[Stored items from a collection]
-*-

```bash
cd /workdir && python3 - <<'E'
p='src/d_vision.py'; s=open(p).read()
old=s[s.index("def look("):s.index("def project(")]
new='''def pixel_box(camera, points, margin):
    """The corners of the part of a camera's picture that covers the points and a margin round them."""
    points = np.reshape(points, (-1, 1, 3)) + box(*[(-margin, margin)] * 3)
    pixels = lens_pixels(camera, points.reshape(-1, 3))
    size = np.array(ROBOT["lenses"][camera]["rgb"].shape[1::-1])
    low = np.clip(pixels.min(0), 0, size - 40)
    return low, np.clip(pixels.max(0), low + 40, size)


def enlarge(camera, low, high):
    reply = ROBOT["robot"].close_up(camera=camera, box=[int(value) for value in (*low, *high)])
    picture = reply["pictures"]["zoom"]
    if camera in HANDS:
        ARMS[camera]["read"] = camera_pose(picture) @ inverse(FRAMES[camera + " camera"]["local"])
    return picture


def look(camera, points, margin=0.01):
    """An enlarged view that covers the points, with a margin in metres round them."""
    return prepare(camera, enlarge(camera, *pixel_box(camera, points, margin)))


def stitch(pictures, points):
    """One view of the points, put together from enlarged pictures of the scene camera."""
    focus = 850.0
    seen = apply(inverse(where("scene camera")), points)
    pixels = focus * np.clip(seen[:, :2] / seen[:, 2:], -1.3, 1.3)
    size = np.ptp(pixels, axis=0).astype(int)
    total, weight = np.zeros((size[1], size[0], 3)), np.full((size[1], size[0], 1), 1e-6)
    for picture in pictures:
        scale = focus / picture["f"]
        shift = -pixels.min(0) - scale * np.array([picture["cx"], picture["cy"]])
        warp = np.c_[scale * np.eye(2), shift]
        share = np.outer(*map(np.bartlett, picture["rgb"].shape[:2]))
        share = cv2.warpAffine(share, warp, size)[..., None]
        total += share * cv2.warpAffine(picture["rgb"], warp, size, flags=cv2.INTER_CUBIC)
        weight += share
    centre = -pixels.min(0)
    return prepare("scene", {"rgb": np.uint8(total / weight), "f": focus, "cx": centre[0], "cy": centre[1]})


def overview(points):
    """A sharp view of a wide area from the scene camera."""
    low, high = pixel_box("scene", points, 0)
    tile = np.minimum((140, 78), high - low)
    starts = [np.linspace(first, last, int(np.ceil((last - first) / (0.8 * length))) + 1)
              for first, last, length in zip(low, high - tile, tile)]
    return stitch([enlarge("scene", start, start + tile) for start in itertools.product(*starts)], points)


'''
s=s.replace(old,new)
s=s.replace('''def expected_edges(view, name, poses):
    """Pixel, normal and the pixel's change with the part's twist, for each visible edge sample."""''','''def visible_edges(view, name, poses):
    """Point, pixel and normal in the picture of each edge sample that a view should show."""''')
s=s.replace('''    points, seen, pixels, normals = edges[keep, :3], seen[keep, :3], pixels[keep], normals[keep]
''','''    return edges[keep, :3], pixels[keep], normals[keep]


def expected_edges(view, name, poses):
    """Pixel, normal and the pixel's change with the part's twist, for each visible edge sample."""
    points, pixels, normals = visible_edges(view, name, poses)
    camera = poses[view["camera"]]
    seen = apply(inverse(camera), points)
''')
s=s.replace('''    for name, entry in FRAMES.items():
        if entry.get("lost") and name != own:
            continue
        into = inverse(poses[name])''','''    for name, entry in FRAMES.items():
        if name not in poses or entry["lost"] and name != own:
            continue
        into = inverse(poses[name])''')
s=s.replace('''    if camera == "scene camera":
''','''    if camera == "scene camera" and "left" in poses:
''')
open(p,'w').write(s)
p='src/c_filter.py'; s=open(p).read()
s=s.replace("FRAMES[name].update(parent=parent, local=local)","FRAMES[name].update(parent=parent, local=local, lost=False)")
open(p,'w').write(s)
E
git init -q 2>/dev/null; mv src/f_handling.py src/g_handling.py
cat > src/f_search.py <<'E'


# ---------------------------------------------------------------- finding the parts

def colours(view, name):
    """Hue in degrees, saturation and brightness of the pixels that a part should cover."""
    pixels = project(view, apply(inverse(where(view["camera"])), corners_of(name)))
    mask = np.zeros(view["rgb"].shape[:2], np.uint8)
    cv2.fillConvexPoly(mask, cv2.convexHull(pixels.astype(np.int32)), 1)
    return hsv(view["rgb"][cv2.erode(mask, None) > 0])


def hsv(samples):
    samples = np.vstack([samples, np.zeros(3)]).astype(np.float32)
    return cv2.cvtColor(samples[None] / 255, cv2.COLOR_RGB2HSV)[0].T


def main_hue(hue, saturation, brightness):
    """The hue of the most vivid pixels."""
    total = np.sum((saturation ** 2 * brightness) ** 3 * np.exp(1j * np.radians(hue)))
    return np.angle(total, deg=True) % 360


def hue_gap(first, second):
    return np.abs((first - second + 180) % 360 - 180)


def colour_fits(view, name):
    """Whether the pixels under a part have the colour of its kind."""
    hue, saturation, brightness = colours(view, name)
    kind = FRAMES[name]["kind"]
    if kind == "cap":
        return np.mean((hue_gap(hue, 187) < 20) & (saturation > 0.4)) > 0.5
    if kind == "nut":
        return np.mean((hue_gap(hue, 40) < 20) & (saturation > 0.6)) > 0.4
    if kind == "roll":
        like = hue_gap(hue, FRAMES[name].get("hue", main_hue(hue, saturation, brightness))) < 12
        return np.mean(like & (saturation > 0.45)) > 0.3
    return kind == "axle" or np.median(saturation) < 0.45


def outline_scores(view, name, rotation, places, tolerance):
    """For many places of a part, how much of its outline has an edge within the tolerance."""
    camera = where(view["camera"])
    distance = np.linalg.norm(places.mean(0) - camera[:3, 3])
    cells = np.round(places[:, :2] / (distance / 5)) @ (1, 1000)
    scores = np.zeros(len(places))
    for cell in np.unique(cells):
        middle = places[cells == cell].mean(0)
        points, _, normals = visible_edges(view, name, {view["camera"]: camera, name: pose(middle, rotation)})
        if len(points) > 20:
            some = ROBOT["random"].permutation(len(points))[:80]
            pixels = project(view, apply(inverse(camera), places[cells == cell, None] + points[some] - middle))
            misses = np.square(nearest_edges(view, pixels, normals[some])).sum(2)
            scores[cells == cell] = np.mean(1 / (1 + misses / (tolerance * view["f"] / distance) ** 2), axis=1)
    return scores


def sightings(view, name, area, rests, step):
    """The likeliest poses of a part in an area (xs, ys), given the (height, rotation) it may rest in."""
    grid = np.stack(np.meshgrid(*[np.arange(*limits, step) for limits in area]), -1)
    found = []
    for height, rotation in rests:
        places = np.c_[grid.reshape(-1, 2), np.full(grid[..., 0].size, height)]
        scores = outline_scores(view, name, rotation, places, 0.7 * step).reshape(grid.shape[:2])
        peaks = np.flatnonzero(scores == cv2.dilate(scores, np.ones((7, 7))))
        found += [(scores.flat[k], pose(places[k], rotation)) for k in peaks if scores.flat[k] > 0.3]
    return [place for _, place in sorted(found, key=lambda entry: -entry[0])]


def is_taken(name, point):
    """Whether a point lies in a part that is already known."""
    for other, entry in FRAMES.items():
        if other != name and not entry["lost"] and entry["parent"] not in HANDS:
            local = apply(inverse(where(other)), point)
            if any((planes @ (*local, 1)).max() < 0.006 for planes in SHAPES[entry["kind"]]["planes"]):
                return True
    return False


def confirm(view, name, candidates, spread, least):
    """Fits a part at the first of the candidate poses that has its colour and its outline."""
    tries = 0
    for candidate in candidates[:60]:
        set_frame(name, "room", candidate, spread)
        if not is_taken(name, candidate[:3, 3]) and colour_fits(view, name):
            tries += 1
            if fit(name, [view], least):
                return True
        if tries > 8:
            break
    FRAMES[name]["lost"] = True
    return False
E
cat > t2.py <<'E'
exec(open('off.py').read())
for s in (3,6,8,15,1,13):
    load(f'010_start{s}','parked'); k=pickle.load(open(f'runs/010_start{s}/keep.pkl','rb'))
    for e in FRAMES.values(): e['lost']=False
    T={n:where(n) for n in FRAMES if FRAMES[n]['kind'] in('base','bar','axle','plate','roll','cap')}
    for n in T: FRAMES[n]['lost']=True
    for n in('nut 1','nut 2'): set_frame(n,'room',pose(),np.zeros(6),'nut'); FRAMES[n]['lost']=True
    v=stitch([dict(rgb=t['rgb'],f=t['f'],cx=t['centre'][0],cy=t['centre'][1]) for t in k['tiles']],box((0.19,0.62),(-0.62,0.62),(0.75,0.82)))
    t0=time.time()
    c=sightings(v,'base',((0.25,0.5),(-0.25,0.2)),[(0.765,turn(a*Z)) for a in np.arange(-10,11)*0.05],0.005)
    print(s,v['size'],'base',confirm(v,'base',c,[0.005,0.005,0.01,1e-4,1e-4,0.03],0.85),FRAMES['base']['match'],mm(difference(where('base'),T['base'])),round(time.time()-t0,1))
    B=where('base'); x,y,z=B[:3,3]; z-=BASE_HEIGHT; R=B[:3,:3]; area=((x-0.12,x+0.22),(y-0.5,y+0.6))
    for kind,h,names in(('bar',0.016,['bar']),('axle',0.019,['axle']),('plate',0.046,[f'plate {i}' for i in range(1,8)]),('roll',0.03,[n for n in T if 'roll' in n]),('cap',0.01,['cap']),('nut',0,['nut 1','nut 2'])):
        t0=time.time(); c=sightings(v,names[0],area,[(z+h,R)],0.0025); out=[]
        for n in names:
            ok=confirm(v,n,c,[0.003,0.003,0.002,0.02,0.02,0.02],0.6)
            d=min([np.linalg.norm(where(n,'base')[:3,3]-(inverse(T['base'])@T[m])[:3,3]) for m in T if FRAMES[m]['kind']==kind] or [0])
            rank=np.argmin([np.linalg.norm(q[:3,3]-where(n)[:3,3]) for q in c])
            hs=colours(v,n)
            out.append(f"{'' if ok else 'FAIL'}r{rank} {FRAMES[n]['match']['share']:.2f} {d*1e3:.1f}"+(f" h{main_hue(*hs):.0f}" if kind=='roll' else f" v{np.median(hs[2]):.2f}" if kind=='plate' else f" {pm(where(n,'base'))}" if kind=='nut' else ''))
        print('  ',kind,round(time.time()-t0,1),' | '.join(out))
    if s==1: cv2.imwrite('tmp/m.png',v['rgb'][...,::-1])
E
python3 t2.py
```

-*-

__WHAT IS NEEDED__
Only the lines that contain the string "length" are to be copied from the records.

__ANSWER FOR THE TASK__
    starts = [np.linspace(first, last, int(np.ceil((last - first) / (0.8 * length))) + 1)
              for first, last, length in zip(low, high - tile, tile)]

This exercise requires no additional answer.